Tuesday, March 29, 2011

"Sakyoo Rum Fât" thanks giving ceremony , prayers and offerings after harvesting




Nye Mâyel Kyong, a Paradise on Earth

In accordance to the Lepcha mythology, there is a Lepcha-village in the Sikkim Himalayas called ‘Nye Mâyel Kyong’. The Lepcha meaning of Nye Mâyel Kyong is as follows: Nye - holy; Mâ - hidden; yel - eternal, immortal and Kyong - village; meaning a hidden village that is holy and eternal, a paradise on Earth.

There lived seven Lepcha couples in this village. They lived in seven traditional Lepcha houses (Kâden Mo Lee). They wore the traditional Lepcha dresses made of nettle plant threads and hats made of bamboo and cane splits. They were immortal. In the morning they became children, at midday they became youths and in the evening old men and women. It is said that once the road to this holy, hidden village was open but is now closed forever. In Nye Mâyel Kyong, crops grew many times bigger than elsewhere and it is from that place that all the seeds of present crops originated. The migratory birds called ‘Mâyel-Fo’ (cuckoo) are sent out by these seven immortal couples to indicate the seasons and the actual time for commencing various agricultural works.

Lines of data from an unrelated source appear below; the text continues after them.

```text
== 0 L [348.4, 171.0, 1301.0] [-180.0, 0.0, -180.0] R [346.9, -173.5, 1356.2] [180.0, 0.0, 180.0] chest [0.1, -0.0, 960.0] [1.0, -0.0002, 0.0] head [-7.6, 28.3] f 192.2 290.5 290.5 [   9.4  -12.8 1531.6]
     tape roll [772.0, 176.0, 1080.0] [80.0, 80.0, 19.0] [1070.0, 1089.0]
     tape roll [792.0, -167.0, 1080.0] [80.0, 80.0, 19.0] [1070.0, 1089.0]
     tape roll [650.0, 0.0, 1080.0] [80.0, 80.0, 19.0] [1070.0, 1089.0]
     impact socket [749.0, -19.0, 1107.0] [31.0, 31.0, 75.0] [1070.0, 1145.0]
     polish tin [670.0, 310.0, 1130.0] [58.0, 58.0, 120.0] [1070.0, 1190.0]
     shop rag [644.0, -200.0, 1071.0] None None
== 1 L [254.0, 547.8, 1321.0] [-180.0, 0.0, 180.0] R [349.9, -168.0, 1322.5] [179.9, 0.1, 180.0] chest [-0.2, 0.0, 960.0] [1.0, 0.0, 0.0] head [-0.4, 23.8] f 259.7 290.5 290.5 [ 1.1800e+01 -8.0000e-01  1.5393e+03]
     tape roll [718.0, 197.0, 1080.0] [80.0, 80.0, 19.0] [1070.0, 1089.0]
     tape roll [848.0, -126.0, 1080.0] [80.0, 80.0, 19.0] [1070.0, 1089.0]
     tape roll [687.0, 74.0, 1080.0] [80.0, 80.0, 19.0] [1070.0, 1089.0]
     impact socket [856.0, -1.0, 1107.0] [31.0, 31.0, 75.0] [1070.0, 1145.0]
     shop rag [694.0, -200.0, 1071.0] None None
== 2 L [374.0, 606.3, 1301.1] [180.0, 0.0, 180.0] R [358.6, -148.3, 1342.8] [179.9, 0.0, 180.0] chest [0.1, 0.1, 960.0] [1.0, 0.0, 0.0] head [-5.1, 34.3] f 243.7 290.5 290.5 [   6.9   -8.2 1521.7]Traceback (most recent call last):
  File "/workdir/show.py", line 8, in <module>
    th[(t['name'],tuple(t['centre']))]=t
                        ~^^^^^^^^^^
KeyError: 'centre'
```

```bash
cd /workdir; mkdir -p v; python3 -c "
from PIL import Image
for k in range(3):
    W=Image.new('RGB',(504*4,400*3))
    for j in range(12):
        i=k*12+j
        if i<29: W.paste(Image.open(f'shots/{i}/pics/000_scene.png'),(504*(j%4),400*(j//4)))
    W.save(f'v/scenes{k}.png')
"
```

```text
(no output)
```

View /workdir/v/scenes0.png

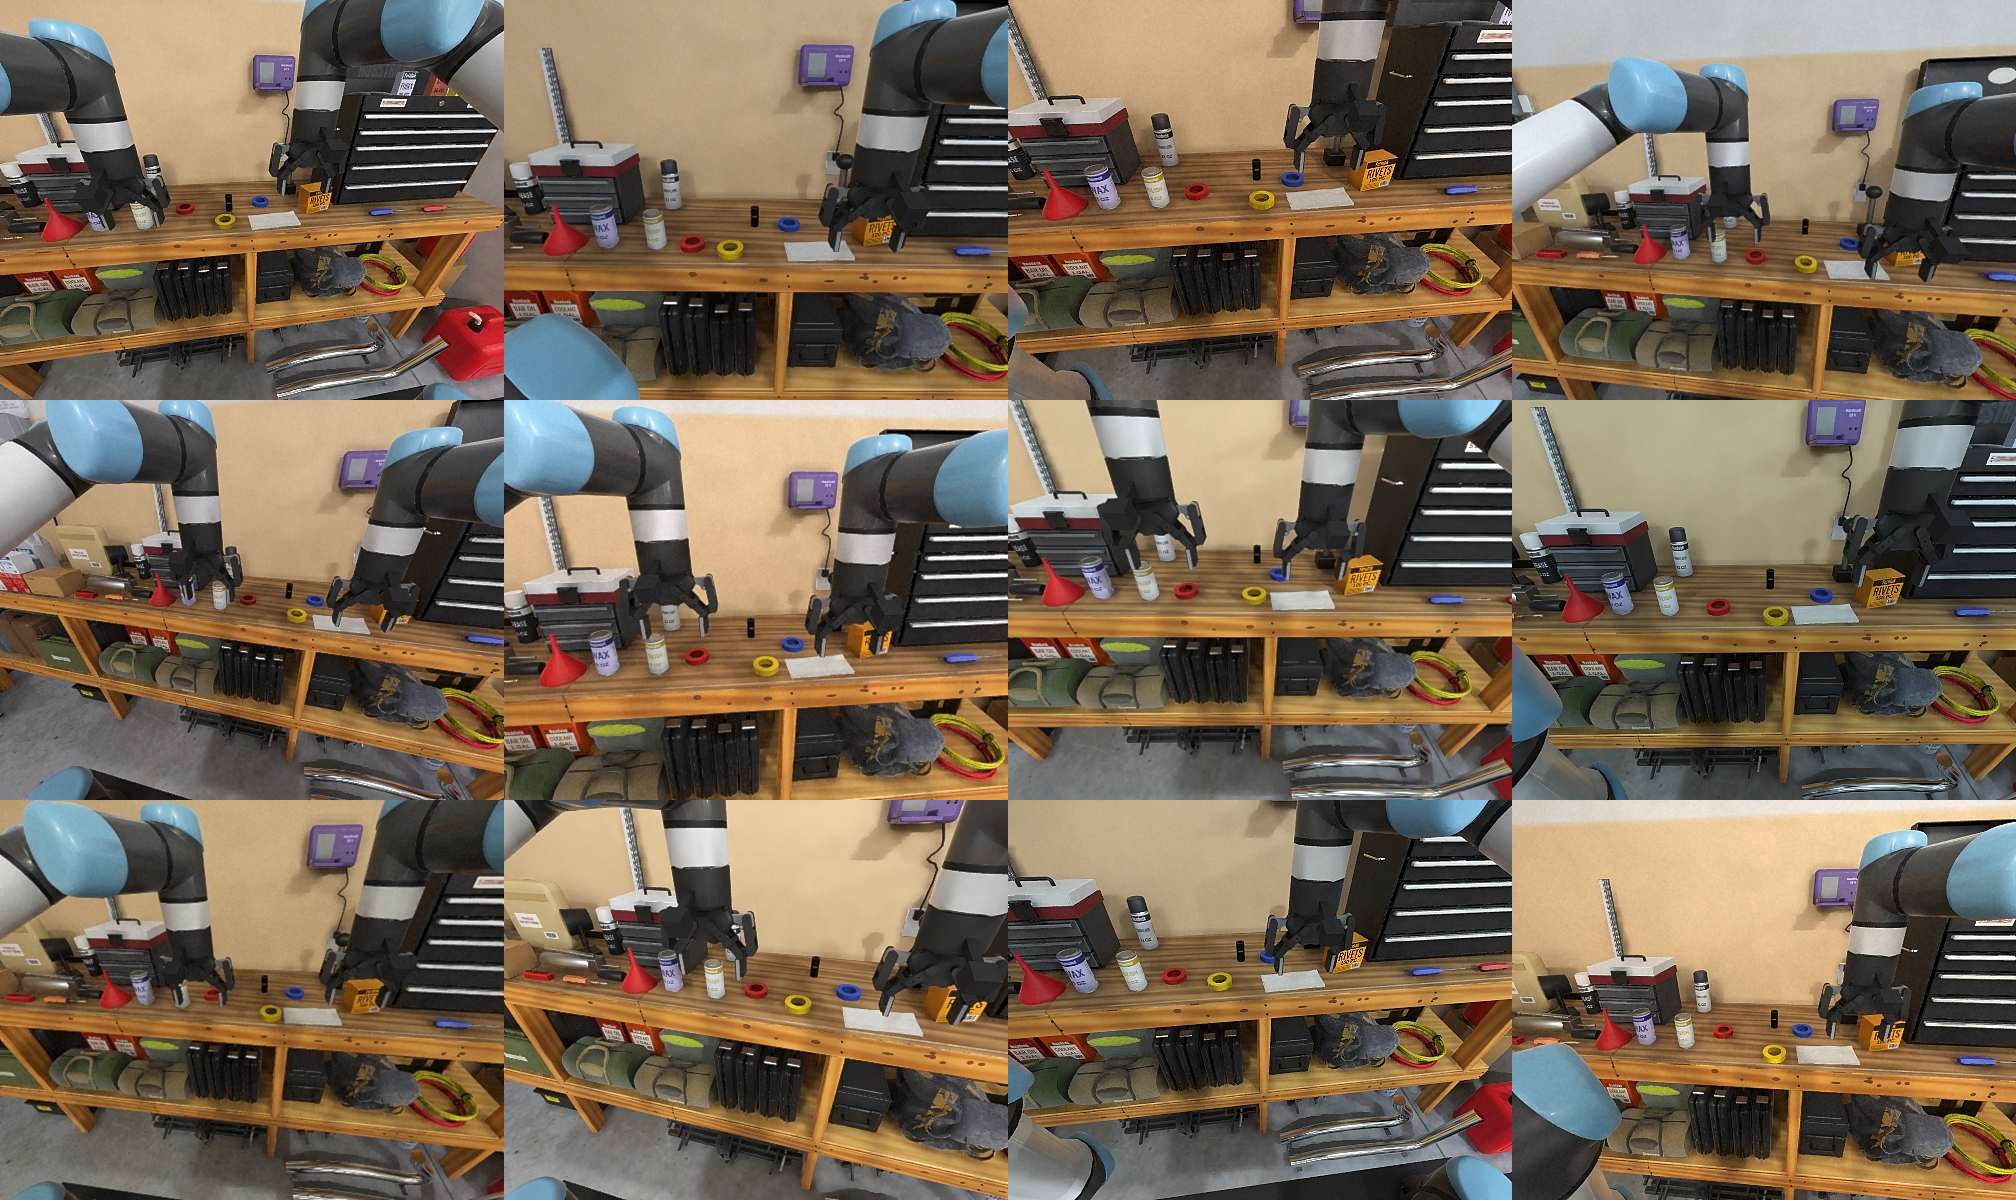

The village is so mysteriously hidden and barred that no one can go there. If by accident, any one reaches there, as soon as he/she leaves the village, the path and the village disappears and to try to reach the village for a second time is futile. About this a Lepcha story runs that once a Lepcha hunter went tracking a wild boar. He tracked on and on and felt that he was always getting closer to the boar. Days and nights passed but he could not reach or catch it. In the night he sheltered in the caves and again in the morning followed the boar. He lost his way so badly that he could not go back, so he thought it would be better to follow the boar. After several days he came to a village where the boar had come and disappeared underneath a house. He marvelled that he had been running behind a tamed pig all this time. He put the arrow back in its quiver and went inside the house to ask shelter for the night as the sun was setting by that time. He found an old couple inside the house and they enquired of him how he had managed to find their house. He told them about the boar and his tracking etc. The old man said to him, “You have done well because it was our tamed pig and sometime it goes astray. You can stay for the night.” They prepared food and Chi for him and a straw bed.
Next morning when he woke, the Lepcha hunter could not find the old couple; when he entered the next room in search of them, to his surprise, he saw and found two small babies lying down on the bed, kicking their two feet and smiling at him. At midday, they turned into beautiful young couple and prepared food, Chi and fed him well. The young couple took the hunter around their village and introduced him to the remaining immortal couples. Nye Mâyel Kyong, he found, was incredibly beautiful and emancipated from hunger, desire, greed or sin. It was a land of eternal beauty, peace and prosperity, a heaven on earth. They also gave him different types of grains, fruits, and vegetables seeds to take home and distribute among the Lepchas.
The couple showed him a staircase to go down and told him that he would find his way at the bottom of the staircase. The Lepcha hunter went down to the ground and turned back to see the staircase and the house that he had came from just a moment ago, but to his surprise, the staircase had disappeared from sight and he could not make out the house where he had stayed. He found himself in the middle of a jungle close to where he had first started the tracking of the boar.
Thus the Lepcha hunter came back to his own house and narrated this story to the Lepchas. It is believed that the hunter was no other than Thikoong Men Salaong, a famous Boongthing, wizard, and above all the great Lepcha literateur.

The Lepchas observe ‘Sakyoo Rum Fât’ each year after harvesting. It is a thanks giving ceremony and prayers and offerings to those seven immortal Lepcha couples of ‘Nye Mâyel Kyong’ who gave them cereals, fruits, vegetables seed to plant in Mayel Lyang. It is also predicted that these seven immortal Lepcha couples of Nye Mayel Kyong will come to the Lepchas’ rescue and save them from a major natural or man made catastrophic disaster in this part of the world in the future.